Supreme Court of Canada
Mortgage Corporation of Nova Scotia v. Law Union & Rock Ins. Co. Ltd.,  S.C.R. 74
The Mortgage Corporation of Nova Scotia v. Law Union & Rock Insurance Co. Ltd.
1936: October 26, 27.
Present: Duff C.J. and Rinfret, Crocket, Davis and Kerwin JJ.
ON APPEAL FROM THE SUPREME COURT OF NOVA SCOTIA IN BANCO
Fire insurance—Cause of loss—Statutory condition—Explosions—Nature of explosions—Whether fire preceded explosion or explosion preceded fire—Amount of damage recoverable under policy.
APPEAL by the Mortgage Corporation of Nova Scotia (one of the plaintiffs) from the judgment of the Supreme Court of Nova Scotia in banco.
The action was brought to recover payment from the defendant (the present respondent) under certain fire insurance policies on a certain building. The present appellant was mortgagee of the building and of the land on which it stood, and loss under the policies was made payable to it as its interest might appear.
Statutory condition 6 provided that:
The insurer will make good loss or damage caused by lightning or by the explosion of coal or natural gas in a building not forming part of gasworks, whether fire ensues therefrom or not; and loss or damage by fire caused by any other explosion; * * *
An explosion or explosions had occurred on the occasion of the fire. As between the present appellant and the defendant the main questions in dispute had to do with facts concerning the cause or causes of the destruction of the building and the amount recoverable under the policies, having regard to those facts and the statutory condition above quoted.
The trial judge, Graham J., after discussing the evidence, stated as follows:
I cannot find affirmatively that the explosions were coal gas explosions; I find the cause of the explosions not proven. So far, however, as this conclusion is concerned I have no advantage from having heard and seen the witnesses. I think that a fire which preceded and caused the first explosion or a fire caused by the first explosion, which was a minor one, and therefore did little or no damage probably caused the second explosion, which followed the first after the lapse of an appreciable time—a second or two—and which wrecked the building. That being the situation, the damage (both that caused by fire or by the second explosion) resulted from a fire ignited before, or by, the first explosion, which fire during its continuance (in the second event though brief, it was for an appreciable time) caused the second explosion * * *
and he held that, therefore, the present appellant was entitled to judgment for its full claim. (He dismissed the claim of the other plaintiffs with regard to the loss of the building, on a finding as to a certain statement in the proof of loss; an appeal from his decision on this question was dismissed by the Court in banco; and no appeal was brought thereon to this Court).

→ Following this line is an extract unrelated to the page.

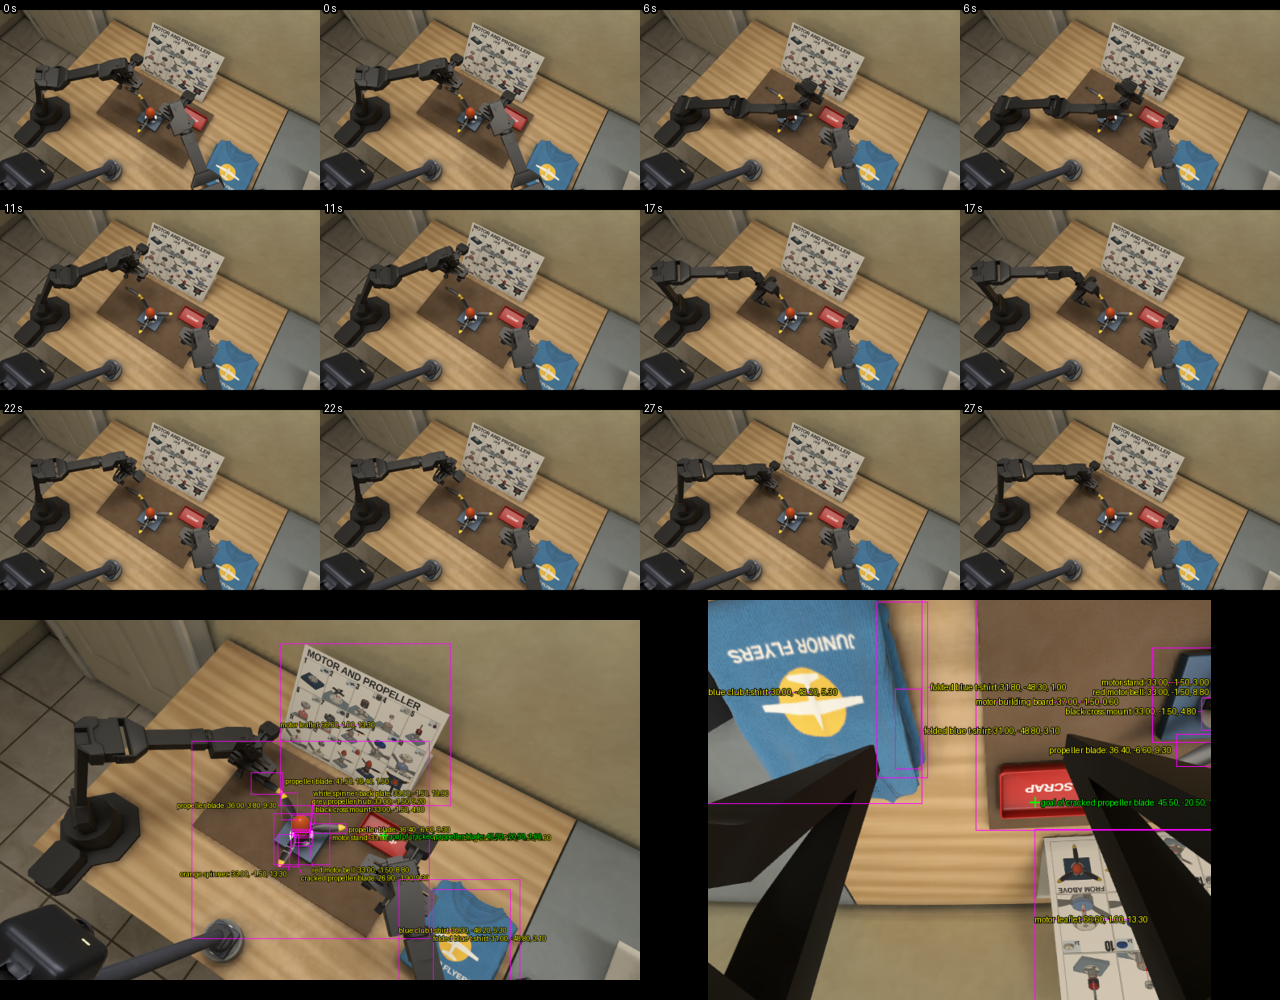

The defendant’s appeal from the said judgment of Graham J. in favour of the present appellant was allowed by the Court in banco, which rescinded and set aside the said judgment and held that the present appellant was only entitled to recover from the defendant the damage or loss caused by fire after the collapse of the building, and directed a reference as to the amount of such damage or loss by fire. The reasons of the Court in banco were delivered by Chisholm C.J., who, after referring to the trial judge’s findings, stated that the question of fact which was important was “whether the fire preceded the explosion or the explosion the fire,” and, after discussing the evidence, held that it was not “sufficiently persuasive to shew that a fire preceded the explosion”; and that “the plaintiffs have failed to prove their whole case”; and that what was recoverable was the damage caused after the collapse; to fix which damage there should be a reference.
On the appeal of the Mortgage Corporation of Nova Scotia to the Supreme Court of Canada, after hearing the argument of counsel for the appellant, the Court (on the following day), without calling on counsel for the respondent, gave judgment orally, dismissing the appeal with costs. The Chief Justice stated that the members of the Court had had an opportunity of considering over-night the very able and comprehensive argument of counsel for the appellant, and, after very carefully examining the evidence, they had come to the conclusion that there was no ground upon which the Court could properly reverse the judgment of the Supreme Court of Nova Scotia in banco.
Appeal dismissed with costs.
George E. Harris for the appellant.
L. A. Lovett K.C. for the respondent.